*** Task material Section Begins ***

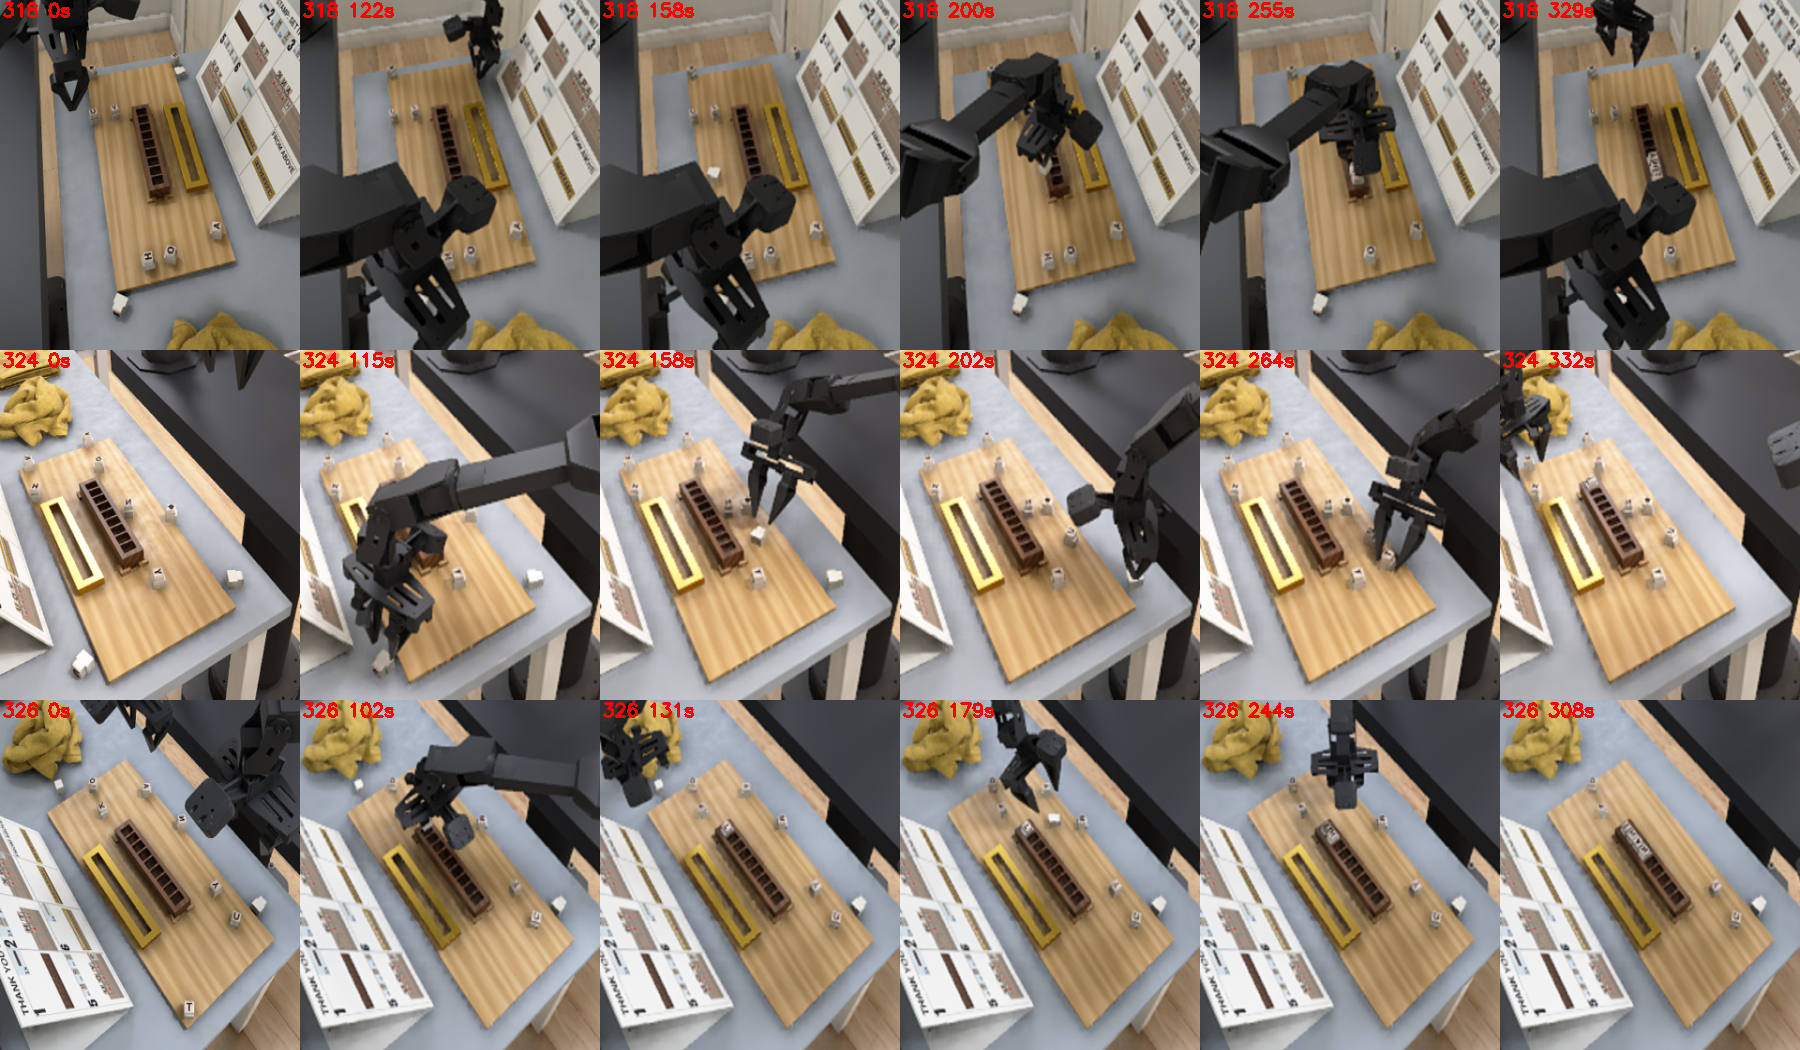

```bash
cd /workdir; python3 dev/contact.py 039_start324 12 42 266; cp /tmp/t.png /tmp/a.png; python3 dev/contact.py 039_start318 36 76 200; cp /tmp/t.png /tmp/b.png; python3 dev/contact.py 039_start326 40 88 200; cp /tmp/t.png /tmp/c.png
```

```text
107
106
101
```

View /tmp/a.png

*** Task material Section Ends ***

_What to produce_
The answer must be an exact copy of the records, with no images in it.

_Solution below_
```bash
cd /workdir; python3 dev/contact.py 039_start324 12 42 266; cp /tmp/t.png /tmp/a.png; python3 dev/contact.py 039_start318 36 76 200; cp /tmp/t.png /tmp/b.png; python3 dev/contact.py 039_start326 40 88 200; cp /tmp/t.png /tmp/c.png
```

```text
107
106
101
```

View /tmp/a.png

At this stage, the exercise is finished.